Let's just say that celebrate the approaching death has never been my priority. Indeed, the thought of growing old traditionally cast a veil of sadness In my own personal celebration for the new year, with the thought that flew upcoming birthday in a month plentiful. Make twenty-seven years without hearing about him, be proud of what has been done even if in reality it is still at zero, such as flour. " Zero certainties, so many ideas: will and energy "a thousand" prospects minimum tangible. While the international crisis scenarios painted unpredictable, time passes inexorably on my poor little head, which slowly becomes more and more bald: some weeks I have a shadow in the white beard, chin height. Adulthood that you are a hold of me? It's about time, Mom would say.

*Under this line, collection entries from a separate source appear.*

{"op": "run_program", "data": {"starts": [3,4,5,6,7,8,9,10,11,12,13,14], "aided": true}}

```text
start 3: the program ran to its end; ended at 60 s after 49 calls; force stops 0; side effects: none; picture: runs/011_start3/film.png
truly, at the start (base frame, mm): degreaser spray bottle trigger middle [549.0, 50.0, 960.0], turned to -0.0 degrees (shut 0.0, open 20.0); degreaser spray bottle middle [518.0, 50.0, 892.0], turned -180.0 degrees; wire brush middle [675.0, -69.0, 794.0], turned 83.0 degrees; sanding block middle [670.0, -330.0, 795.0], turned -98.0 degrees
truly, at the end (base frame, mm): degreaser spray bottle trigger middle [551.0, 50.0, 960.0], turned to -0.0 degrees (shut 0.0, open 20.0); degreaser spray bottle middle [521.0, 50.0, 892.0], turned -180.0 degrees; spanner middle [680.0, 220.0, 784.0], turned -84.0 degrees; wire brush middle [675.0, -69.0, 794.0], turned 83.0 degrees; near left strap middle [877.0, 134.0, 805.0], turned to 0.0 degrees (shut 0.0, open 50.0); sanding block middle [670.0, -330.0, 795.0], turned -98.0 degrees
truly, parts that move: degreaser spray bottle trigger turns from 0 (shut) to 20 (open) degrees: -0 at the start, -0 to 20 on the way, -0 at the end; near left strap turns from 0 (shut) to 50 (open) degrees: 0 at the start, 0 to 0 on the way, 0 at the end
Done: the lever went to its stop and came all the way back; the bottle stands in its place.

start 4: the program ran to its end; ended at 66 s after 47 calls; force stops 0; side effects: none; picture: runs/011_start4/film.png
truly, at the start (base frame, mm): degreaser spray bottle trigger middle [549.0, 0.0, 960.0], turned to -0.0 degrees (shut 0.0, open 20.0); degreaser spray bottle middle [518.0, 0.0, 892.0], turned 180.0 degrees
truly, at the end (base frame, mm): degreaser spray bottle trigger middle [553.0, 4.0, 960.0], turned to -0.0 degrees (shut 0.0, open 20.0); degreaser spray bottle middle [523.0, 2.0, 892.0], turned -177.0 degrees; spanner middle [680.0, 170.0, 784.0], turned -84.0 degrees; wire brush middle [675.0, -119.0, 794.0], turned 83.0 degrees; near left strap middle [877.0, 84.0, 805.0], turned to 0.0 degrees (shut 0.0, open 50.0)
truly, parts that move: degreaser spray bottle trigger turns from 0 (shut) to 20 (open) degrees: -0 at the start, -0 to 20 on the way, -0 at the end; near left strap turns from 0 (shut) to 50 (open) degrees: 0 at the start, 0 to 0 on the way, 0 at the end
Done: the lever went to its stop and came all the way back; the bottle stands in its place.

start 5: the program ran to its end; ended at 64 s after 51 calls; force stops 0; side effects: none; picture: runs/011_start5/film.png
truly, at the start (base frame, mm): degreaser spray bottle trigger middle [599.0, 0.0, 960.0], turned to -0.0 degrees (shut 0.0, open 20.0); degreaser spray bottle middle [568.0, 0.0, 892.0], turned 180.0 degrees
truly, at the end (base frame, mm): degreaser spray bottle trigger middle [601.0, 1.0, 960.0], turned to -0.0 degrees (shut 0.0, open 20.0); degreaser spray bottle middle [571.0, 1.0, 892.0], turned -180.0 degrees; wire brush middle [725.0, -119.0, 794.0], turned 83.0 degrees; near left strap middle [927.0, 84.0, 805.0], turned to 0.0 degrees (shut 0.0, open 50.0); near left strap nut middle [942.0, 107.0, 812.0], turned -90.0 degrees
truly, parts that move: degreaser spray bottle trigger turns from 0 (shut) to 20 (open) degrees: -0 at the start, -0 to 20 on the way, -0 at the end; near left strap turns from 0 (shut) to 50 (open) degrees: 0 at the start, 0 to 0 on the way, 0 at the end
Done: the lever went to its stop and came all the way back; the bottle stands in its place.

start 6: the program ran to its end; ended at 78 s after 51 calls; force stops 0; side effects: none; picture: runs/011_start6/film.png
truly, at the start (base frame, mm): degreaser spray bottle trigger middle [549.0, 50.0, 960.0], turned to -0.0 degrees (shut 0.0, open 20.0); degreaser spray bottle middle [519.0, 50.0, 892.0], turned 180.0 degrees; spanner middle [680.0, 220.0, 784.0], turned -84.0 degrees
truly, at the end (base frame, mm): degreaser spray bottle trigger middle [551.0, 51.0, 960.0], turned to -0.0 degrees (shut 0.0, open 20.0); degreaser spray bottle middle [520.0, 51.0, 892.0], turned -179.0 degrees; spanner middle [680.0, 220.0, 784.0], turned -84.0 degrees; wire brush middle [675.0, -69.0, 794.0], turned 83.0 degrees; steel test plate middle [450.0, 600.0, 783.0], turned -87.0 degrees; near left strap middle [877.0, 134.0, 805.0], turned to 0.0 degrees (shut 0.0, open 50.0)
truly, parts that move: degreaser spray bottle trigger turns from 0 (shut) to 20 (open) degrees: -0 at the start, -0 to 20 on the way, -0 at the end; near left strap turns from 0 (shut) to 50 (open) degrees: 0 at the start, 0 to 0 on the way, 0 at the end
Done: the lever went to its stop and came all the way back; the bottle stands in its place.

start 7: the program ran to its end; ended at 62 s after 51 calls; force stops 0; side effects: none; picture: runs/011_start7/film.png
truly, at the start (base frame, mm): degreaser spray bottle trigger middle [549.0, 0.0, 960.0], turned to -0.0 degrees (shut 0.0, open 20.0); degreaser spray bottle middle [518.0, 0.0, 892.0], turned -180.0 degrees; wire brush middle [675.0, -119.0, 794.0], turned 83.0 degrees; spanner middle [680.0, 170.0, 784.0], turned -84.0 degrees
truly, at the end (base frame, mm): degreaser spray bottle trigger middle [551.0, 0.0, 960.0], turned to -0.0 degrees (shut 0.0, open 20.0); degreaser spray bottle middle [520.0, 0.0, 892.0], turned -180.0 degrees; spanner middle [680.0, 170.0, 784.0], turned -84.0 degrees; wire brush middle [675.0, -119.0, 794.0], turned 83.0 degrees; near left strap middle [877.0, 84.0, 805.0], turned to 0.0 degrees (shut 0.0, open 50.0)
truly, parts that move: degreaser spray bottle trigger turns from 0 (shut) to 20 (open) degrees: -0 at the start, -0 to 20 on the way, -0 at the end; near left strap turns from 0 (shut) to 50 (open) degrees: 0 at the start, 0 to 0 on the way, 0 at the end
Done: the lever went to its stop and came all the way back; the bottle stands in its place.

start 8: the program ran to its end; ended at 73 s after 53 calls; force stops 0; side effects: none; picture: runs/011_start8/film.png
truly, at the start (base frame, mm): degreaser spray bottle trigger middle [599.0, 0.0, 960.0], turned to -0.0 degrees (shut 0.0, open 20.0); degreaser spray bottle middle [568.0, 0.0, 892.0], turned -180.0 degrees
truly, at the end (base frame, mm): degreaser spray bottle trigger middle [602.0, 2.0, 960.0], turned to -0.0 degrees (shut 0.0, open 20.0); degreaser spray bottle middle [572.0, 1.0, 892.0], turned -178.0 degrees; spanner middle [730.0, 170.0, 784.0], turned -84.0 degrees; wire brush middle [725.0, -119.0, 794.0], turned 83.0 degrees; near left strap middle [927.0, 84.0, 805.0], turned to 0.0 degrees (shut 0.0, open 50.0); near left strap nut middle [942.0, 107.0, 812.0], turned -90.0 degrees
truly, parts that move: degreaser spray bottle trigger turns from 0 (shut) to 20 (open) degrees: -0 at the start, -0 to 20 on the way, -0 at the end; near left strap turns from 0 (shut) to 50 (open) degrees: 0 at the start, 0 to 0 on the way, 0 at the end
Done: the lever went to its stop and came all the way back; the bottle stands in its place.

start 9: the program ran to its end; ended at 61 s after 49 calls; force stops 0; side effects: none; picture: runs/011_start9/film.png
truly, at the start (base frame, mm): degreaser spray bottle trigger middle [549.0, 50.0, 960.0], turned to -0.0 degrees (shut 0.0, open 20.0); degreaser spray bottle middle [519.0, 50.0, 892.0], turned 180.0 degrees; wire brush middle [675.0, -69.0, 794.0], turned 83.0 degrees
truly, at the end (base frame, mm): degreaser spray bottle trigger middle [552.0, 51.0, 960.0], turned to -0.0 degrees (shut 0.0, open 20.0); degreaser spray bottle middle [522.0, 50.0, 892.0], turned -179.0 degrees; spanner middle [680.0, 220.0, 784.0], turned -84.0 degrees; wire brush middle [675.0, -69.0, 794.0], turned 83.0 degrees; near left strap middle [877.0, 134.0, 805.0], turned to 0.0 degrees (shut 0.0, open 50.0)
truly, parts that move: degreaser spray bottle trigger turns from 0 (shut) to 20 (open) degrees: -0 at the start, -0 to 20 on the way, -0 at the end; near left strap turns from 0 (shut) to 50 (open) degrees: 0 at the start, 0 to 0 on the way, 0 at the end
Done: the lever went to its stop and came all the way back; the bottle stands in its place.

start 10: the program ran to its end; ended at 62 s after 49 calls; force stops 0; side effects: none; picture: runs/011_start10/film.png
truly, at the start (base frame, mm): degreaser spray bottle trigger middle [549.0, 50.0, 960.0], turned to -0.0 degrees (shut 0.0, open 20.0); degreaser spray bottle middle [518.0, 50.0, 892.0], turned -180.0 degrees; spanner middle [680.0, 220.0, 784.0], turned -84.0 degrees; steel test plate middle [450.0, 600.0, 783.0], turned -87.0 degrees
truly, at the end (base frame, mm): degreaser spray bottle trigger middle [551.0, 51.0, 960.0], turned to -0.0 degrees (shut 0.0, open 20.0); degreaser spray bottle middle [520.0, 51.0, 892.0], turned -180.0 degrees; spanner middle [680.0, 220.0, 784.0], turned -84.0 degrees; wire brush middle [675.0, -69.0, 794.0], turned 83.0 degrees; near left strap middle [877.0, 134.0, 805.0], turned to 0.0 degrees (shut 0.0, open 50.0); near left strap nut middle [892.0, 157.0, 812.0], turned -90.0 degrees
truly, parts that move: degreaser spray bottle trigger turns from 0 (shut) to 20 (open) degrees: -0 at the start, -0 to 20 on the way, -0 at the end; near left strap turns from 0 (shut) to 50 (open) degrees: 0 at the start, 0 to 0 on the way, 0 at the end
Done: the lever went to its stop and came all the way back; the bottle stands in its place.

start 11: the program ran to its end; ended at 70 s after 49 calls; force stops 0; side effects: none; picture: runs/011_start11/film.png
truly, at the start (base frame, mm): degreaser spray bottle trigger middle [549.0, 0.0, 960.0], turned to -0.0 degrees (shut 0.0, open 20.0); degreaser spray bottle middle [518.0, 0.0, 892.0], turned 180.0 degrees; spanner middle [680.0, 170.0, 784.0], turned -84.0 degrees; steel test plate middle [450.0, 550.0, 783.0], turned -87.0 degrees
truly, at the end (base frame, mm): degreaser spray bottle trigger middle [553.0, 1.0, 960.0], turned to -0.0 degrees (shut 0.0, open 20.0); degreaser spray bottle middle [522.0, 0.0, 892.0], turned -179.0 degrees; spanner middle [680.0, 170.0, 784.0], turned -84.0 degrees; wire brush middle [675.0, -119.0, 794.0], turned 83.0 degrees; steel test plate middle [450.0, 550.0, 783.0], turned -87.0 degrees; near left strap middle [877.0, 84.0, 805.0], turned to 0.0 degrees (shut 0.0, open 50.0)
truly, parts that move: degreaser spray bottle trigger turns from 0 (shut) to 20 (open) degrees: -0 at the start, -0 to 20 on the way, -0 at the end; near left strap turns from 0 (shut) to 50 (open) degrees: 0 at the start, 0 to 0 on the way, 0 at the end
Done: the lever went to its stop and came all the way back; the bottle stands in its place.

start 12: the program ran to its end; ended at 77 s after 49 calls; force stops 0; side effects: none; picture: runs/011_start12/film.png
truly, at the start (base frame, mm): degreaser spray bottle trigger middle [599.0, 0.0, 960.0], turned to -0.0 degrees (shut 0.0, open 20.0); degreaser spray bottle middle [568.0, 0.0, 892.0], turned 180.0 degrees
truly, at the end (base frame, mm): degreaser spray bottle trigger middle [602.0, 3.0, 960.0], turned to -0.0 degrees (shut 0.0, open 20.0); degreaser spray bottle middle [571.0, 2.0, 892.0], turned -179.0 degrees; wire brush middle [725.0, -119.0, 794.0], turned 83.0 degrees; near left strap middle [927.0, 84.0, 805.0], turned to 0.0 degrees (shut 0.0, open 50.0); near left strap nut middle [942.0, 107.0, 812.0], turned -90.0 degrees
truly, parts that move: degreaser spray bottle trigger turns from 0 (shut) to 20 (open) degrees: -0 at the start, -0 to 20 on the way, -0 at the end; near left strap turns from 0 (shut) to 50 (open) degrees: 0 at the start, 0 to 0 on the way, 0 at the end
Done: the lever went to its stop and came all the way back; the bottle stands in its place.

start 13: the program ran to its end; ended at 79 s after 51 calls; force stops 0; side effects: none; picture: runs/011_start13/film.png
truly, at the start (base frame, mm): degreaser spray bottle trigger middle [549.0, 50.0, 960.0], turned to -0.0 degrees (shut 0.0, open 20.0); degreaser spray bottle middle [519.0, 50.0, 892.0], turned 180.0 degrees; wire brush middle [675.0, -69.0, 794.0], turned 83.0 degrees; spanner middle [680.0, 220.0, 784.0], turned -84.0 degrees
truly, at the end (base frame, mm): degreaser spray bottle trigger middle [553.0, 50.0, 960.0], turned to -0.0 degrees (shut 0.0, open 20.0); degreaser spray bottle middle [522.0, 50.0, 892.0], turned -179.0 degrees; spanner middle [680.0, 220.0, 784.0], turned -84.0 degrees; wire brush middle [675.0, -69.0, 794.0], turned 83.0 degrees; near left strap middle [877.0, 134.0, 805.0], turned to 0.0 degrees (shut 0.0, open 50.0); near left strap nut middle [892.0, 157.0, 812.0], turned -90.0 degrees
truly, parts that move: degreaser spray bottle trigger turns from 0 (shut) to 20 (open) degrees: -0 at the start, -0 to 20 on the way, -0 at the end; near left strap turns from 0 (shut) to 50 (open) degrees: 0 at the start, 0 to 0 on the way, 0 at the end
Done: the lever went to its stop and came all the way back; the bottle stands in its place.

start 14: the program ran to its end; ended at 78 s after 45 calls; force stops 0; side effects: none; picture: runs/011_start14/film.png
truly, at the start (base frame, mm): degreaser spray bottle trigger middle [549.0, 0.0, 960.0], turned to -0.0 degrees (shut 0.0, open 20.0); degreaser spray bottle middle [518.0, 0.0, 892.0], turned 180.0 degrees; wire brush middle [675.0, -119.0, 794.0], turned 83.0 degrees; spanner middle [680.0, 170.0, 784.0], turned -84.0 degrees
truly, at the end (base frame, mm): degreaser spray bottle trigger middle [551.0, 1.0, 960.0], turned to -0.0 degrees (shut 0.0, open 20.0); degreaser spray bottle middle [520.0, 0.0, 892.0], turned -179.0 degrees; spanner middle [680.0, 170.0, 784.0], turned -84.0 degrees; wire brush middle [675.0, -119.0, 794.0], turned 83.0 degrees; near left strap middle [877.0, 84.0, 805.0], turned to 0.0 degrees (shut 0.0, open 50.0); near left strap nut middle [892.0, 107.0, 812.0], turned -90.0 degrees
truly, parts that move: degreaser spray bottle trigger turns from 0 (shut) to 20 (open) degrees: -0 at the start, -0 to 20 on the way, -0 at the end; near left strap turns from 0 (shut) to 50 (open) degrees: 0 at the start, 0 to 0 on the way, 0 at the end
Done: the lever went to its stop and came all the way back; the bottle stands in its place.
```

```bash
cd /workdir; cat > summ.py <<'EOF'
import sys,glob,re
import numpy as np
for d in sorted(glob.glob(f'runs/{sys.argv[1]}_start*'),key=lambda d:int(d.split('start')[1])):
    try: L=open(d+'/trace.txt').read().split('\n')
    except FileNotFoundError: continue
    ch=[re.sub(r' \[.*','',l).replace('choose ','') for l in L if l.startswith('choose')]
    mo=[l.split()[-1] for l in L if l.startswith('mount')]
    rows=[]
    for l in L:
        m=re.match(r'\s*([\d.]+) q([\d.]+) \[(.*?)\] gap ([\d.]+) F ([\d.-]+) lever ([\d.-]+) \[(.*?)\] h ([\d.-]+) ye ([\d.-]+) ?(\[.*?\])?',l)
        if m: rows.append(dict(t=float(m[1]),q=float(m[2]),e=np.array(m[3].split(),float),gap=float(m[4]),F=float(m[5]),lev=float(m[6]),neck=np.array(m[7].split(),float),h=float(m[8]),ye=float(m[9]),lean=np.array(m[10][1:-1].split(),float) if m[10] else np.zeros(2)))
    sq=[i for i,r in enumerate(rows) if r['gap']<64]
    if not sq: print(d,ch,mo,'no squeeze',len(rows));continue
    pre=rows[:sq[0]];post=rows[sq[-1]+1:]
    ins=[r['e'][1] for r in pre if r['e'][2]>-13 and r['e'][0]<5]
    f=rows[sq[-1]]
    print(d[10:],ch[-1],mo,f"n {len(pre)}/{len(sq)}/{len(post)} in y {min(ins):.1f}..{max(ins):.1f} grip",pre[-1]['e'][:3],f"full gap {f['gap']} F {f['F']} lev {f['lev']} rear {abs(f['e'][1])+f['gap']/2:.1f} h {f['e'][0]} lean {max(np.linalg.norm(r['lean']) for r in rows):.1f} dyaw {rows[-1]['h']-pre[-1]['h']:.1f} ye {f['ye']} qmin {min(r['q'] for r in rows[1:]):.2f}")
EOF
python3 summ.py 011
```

I beat a good-natured laugh when I remember the discomfort I felt the day after the graduation party, when the station riaccompagnai my cousin Stephen, who came specially to Milan, leaving for Rome: returning by car to the house, completely lost in thought, a Piazzai 'nailed in front of a red light completely escaped my attention. Loss postgraduate conclusion in one phase of life, beginning the transition to adulthood. This time the station was not the central, as it was not my cousin Stephen, the destination was Rome and the celebrations did not relate to graduation. Moreover in the background Mariah Carey singing "Cheeeenliiiiiiiiiiii. A strange feeling ran through my head. How to ask ourselves who they shoot a twelve-hour train to come and see you and celebrate your birthday in a foreign city, crossing two borders, "not leave you alone? Maybe you should get on that train? Mom nodded with conviction.

honestly do not know. What I know is that in Belgrade the list of "I never thought of ..." has lengthened. For example Hala Sportova (sports arena) in Novi Beograd which, more or less randomly, I found myself sitting at the table scoring in a friendly match between two women's volleyball teams in Serie A (which means a category under the Super Liga Serbian). Or when, along with Frederick, we came in asking to see the Sports Café Milan-Bologna: the waiter, as was the most 'normal world, two televisions tuned specifically for us - in the midst of a bunch of screens - at of our table on the game chosen. And while we're at, I add that I never thought of rejoicing for a goal by Beckham (Rossoneri in the bargain). And I never thought of losing two pounds in half an hour, what it 'happened today in an incredibly hot morning in Belgrade: trolleybus number forty became fact because of the sauna heating "pad". With at least fifteen degrees outside in a sunny February morning. In the Canaries? No, in Belgrade. These things happen. Who would have thought?